Ольга привела меня в храм Пророка Илии, что в Обыденском переулке. Священник — отец Вячеслав Резников — приносил мне духовные книги, не издаваемые тогда у нас в стране. Я читала их с большим интересом, регулярно посещала церковь. Меня не крестили в детстве. Муж и не знал, что кроме родного отца появился еще и отец духовный. Отец Вячеслав был моим наставником в вере до самой своей кончины.

Моя «непознанная сила» превратилась в Бога. Пришла искренняя вера в Его Сына Господа Иисуса Христа. Отчаянно и искренне обращаясь к Богу, я получала ответ. Он одним ведомым Ему путем вел меня через многие конфликты беспокойной и напряженной жизни.

И все же муж не мог не заметить произошедших со мной после крещения перемен, но отнесся к ним мягко, говоря детям: «Мама у нас умный человек, простим ей некоторые чудачества!»

Каждое воскресенье я присутствовала на богослужениях. В перестроечное время с питанием и деньгами было трудно. Мы с мужем на дачном участке развели целую кроличью ферму. Каждый выходной Иван Николаевич ездил туда кормить кроликов, а одного из них привозил на жаркое. Время его отсутствия дома я посвящала церкви.

МИРОТВОРЕЦ

Я любила и часто вспоминала своего отца, Виктора Ивановича, беря с него пример в супружеской жизни. Поверив в Господа, так же, как и он, скрывала от неверующего мужа духовную литературу и посещение храмов. Пришлось «уйти в подполье», чтобы не нарушать мир в семье, переча мужу-атеисту.
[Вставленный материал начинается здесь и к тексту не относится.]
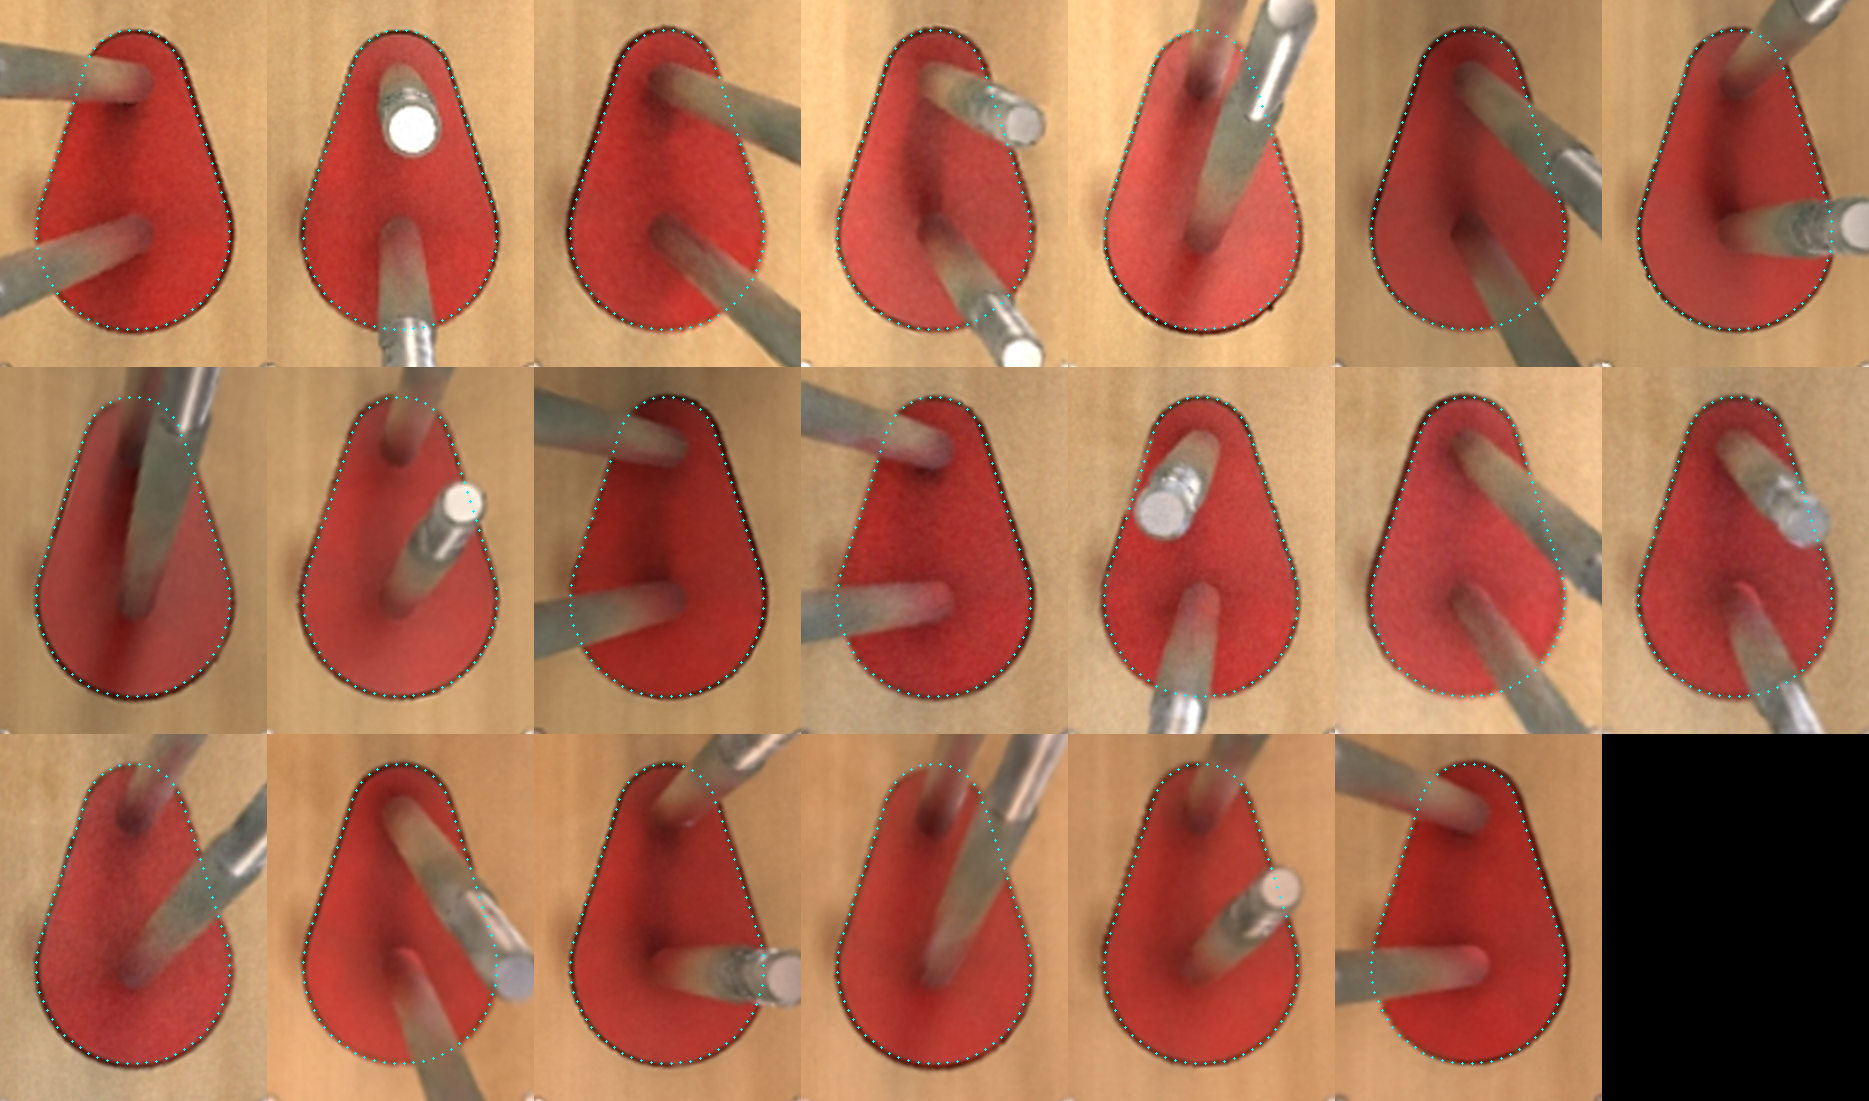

Отец верил в Бога искренне, но скрывал это обстоятельство ради своей горячо любимой жены- атеистки, моей мамы, твердо храня мир в семье.

До сих пор не могу забыть ужасного скандала у нас дома. Детям было запрещено посещать церковные службы. Однако бабушка Марфа, которая была главой семьи и главным воспитателем детей, не могла оставлять дошкольников дома одних, когда ходила к обедне в храм Рождества Иоанна Предтечи на Пресне. Мы с младшим братишкой с удовольствием сопровождали бабушку. Однажды, вернувшись домой после праздничной службы, пятилетний Гошка, талантливый мальчик, врожденный художник, углем изобразил на двери очень точно Казанскую икону Божьей Матери. (Эту красивую большую икону и сейчас можно увидеть в храме на правой от входа стене.) Ни альбомов, ни красок, ни учителей рисования у брата не было. Ребенок выразил свои впечатления и жестоко поплатился за это. Могу представить, как страдали бабушка Марфа и отец. Но он был главным миротворцем.

Отец родился в Петербурге в пролетарской семье, работал слесарем на Путиловском заводе. Мой дед, Иван Егорович Иванов, трагически погиб на том же заводе при какой-то аварии. Овдовевшая бабушка Марфа с шестью детьми переехала в Москву.

В 1914 году отец был призван в царскую армию и направлен на службу в элитные тогда автомобильные войска. Будучи солдатом, он водил санитарную карету и рассказывал впоследствии нам, детям, как после боев людскую кровь из своей машины выгребал лопатой. После революции, работая шофером директора какого-то треста, отец безоглядно влюбился в девятнадцатилетнюю комсомолку — мою будущую маму. Отец был старше мамы на двенадцать лет. Имея лишь церковно-приходское образование, учиться дальше не стал.